Говоря об избрании трехсот судей «из благородных родов» (άριστίνδην)[479], которые принесли присягу над жертвенными животными, Хэммонд пишет, что он не видит никакого другого объяснения, кроме своего собственного: по его мнению, это были геннеты в противоположность оргеонам, не имевшим права быть избранным в судьи. Аргументом при этом служит соображение, что если бы избирали знатных из «афинян чистого происхождения», то необходим был бы де Бретт, чтобы оценить их претензии, на что, мол, нет никакого указания в античной традиции.

Подобное возражение несерьезно, так как если в обществе существует родовая знать, то и без помощи де Бретта решается вопрос о том, знатен человек или нет. Ссылки при этом на «Политику» Аристотеля производят странное впечатление, так как Аристотель говорит об аристократах вовсе не в смысле Хэммонда: автор «Политики» понимает под аристократическими формами государственного строя такие, при которых «избрание на должности обусловливается не только богатством, но и высокими нравственными качествами».

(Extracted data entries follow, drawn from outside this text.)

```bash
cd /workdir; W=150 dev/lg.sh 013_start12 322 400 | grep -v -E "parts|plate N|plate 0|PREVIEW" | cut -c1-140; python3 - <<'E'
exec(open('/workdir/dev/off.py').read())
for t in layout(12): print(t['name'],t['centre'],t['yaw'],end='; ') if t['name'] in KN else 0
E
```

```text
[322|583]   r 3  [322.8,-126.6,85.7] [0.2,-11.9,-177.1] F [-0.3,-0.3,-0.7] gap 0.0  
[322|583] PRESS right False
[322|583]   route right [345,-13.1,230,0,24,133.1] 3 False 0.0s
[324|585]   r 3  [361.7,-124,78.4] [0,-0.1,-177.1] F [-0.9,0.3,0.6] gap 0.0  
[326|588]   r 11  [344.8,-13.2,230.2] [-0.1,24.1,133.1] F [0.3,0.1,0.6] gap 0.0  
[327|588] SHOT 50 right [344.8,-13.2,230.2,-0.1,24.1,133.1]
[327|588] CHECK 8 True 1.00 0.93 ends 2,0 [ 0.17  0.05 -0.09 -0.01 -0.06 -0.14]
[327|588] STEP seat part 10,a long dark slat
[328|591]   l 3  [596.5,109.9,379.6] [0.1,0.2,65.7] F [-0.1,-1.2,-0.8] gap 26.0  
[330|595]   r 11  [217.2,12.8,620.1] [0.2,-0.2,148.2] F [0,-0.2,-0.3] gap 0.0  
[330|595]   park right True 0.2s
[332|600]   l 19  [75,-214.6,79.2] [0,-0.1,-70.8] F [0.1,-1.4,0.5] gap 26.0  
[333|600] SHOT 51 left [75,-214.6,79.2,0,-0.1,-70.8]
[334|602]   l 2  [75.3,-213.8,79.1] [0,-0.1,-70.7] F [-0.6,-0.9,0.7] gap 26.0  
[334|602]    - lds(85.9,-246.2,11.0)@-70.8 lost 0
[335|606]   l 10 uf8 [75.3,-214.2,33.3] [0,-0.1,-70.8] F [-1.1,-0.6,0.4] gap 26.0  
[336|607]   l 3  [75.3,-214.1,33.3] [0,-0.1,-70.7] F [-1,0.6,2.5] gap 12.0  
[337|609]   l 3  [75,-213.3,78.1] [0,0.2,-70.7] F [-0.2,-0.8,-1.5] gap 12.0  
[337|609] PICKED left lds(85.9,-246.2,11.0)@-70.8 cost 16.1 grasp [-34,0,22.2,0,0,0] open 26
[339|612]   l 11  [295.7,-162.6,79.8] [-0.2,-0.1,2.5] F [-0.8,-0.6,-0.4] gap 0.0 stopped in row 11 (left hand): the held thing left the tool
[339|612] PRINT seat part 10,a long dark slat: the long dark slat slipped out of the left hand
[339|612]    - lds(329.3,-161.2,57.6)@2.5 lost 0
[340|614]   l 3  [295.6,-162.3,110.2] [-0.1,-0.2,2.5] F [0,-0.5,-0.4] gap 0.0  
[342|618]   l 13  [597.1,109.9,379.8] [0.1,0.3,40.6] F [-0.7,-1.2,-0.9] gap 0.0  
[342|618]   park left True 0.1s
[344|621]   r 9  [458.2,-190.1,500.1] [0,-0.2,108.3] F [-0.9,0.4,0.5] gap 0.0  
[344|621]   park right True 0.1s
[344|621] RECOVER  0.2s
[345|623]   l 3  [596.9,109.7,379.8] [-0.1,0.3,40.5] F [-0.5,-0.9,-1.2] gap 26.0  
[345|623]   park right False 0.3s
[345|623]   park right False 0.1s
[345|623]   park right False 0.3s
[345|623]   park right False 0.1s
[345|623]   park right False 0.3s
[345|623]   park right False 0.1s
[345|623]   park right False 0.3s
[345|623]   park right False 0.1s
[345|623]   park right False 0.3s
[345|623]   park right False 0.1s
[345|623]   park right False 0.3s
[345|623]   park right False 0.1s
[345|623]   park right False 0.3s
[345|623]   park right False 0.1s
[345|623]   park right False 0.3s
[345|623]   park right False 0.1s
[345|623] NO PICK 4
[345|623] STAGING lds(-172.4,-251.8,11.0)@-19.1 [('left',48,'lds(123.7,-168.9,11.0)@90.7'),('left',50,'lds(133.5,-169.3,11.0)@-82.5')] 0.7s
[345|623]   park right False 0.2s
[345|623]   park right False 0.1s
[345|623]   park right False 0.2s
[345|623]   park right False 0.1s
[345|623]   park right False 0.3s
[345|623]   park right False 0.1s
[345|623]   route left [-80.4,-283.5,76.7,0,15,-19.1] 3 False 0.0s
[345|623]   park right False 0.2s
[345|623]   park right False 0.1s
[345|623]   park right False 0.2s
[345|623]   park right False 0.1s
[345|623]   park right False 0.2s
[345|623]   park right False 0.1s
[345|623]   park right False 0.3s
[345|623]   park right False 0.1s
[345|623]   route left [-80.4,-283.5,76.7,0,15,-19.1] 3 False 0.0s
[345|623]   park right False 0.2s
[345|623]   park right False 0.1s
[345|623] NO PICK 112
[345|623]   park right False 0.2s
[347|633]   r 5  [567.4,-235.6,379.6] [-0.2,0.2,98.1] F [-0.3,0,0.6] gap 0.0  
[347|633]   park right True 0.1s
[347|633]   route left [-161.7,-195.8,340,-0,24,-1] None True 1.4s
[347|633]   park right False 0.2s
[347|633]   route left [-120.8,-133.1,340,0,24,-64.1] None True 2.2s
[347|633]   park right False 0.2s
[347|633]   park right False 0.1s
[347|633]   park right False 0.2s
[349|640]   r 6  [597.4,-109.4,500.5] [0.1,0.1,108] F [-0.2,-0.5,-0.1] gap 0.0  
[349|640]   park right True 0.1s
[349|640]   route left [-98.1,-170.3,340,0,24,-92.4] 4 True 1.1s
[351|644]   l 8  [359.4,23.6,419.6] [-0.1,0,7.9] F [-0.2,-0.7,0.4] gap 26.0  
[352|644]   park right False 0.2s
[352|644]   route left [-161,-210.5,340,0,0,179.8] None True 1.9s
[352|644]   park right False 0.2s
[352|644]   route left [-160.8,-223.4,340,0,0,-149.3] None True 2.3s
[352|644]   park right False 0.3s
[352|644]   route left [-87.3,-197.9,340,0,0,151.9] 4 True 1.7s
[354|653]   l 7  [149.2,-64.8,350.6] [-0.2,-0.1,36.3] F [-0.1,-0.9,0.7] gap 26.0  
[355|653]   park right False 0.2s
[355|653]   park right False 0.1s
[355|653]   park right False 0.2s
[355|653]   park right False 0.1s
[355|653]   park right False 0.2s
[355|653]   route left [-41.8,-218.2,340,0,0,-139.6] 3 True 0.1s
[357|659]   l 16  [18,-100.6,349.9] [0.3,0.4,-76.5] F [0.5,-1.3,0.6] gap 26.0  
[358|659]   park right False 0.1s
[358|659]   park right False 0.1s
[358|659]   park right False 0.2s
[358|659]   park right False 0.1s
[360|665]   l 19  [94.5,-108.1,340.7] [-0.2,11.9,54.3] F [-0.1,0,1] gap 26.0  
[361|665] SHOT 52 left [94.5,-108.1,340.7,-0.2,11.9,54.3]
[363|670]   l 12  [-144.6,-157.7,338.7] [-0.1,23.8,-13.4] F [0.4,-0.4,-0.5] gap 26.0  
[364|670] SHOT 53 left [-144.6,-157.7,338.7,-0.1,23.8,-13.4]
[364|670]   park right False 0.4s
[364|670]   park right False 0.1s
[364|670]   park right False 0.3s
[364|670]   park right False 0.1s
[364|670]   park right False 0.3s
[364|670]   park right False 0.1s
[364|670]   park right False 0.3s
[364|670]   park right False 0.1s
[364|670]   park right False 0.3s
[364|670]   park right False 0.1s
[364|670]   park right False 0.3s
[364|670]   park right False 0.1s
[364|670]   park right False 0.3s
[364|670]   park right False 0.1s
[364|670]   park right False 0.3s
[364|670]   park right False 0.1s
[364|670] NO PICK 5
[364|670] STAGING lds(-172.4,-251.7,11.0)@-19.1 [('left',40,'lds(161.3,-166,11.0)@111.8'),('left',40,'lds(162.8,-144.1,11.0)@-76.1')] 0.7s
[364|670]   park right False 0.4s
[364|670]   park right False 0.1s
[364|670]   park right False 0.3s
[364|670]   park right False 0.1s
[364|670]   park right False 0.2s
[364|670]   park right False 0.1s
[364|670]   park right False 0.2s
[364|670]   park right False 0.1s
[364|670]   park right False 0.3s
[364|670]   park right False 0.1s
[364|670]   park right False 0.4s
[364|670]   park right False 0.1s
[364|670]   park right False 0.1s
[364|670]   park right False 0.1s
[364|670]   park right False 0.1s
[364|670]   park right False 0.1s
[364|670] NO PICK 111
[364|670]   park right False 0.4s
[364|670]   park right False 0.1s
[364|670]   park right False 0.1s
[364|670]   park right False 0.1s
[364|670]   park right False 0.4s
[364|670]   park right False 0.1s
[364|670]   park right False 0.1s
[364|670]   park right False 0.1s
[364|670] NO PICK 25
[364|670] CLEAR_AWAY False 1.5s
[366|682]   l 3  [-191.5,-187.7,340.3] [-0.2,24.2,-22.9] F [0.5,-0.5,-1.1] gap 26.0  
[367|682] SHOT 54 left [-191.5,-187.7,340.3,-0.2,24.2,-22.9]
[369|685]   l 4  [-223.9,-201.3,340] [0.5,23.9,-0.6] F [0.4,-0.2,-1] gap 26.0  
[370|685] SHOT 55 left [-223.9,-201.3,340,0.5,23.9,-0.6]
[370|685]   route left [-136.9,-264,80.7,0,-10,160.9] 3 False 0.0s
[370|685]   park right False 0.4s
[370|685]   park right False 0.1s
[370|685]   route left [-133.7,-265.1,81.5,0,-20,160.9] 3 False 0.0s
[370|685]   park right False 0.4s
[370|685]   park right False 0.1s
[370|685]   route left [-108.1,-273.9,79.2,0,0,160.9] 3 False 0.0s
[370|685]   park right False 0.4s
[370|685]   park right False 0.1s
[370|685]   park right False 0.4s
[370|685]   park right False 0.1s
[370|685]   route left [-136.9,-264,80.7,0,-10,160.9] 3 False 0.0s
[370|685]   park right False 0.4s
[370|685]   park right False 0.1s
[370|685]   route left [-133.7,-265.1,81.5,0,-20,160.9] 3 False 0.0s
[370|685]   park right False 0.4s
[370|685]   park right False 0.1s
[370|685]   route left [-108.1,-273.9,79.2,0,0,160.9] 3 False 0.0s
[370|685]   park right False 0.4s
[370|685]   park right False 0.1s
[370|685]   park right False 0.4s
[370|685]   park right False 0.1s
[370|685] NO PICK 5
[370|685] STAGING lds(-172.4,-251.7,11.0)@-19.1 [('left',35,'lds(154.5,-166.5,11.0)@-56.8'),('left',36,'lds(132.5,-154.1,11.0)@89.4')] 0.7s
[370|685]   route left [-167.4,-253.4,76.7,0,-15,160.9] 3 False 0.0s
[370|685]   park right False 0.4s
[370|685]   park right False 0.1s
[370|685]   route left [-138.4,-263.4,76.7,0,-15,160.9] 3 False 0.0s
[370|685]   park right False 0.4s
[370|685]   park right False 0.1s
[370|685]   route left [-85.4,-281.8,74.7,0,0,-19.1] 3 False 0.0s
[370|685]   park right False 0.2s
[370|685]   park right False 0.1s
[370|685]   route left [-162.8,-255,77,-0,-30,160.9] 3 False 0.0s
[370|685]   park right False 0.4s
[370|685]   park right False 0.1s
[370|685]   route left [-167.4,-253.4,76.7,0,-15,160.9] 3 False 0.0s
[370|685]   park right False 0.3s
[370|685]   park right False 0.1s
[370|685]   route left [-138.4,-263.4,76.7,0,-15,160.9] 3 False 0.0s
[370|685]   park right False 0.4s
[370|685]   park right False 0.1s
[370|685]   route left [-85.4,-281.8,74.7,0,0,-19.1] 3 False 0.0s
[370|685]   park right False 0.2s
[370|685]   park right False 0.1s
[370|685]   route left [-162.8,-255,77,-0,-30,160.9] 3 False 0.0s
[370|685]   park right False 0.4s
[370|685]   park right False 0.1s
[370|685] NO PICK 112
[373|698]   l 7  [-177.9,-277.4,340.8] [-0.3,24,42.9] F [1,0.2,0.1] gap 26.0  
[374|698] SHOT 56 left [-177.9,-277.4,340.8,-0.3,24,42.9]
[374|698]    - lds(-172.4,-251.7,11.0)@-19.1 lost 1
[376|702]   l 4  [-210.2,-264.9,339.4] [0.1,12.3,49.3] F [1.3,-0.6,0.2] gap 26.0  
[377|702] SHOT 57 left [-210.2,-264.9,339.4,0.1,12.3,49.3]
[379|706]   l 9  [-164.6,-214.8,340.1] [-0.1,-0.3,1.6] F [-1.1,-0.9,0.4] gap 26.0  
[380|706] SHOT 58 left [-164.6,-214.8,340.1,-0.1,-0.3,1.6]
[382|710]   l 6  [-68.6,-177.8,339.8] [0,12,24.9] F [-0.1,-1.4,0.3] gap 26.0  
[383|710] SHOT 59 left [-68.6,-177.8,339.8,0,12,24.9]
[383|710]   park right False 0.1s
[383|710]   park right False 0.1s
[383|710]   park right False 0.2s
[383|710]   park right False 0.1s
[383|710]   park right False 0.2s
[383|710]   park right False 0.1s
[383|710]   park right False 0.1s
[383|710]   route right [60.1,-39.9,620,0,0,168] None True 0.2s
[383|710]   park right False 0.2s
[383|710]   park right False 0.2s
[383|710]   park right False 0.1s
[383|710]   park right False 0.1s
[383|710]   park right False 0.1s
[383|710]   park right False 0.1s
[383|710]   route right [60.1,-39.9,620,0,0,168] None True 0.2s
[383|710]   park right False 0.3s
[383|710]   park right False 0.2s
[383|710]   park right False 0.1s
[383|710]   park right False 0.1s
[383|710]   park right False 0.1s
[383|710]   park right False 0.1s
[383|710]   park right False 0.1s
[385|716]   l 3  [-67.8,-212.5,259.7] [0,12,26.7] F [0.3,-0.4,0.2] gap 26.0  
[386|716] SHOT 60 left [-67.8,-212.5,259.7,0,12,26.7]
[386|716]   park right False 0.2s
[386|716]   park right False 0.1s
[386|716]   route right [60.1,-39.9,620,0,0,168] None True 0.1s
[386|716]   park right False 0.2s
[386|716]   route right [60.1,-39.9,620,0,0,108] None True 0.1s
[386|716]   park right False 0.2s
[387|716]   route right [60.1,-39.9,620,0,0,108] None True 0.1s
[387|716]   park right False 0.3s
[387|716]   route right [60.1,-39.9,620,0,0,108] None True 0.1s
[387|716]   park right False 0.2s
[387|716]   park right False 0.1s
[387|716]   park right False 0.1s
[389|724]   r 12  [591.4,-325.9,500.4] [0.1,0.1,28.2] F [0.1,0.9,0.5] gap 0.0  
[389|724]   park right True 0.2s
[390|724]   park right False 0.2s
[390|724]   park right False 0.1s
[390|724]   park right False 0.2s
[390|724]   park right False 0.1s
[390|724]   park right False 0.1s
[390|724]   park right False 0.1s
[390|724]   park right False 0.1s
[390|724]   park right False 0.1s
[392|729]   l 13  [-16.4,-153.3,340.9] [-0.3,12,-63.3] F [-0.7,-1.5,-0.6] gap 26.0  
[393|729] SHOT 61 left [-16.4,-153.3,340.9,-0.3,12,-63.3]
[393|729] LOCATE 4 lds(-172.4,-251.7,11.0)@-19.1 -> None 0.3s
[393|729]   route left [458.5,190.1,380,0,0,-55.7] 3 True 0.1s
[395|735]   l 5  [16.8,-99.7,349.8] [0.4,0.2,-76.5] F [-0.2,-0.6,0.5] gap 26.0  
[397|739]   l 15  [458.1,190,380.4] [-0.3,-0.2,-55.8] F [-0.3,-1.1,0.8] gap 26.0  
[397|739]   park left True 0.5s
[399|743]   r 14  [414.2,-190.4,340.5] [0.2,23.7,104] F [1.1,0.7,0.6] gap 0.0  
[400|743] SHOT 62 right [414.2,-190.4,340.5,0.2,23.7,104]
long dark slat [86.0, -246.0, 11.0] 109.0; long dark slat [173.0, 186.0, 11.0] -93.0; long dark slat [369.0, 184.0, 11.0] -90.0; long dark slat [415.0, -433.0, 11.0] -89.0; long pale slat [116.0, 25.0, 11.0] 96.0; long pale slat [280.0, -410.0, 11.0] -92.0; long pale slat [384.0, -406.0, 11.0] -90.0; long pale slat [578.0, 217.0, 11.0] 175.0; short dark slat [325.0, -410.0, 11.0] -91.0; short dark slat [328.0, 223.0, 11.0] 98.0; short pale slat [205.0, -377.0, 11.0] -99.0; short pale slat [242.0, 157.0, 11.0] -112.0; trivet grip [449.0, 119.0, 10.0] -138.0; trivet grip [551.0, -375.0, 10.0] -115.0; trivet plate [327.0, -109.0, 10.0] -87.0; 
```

При наличии тех многочисленных и необыкновенно ярких свидетельств о борьбе демоса и знати, которые мы находим у лириков VII–V вв., у Геродота и Аристотеля, представляется неубедительным сведение этой противоположности к противоположности «исконных афинян» и чужаков, принятых во фратрии (оргеонов), как это делает Хэммонд. Поэтому никак нельзя признать успешной его попытку рассмотреть всю социальную историю Аттики в аспекте отношений геннетов и оргеонов[480].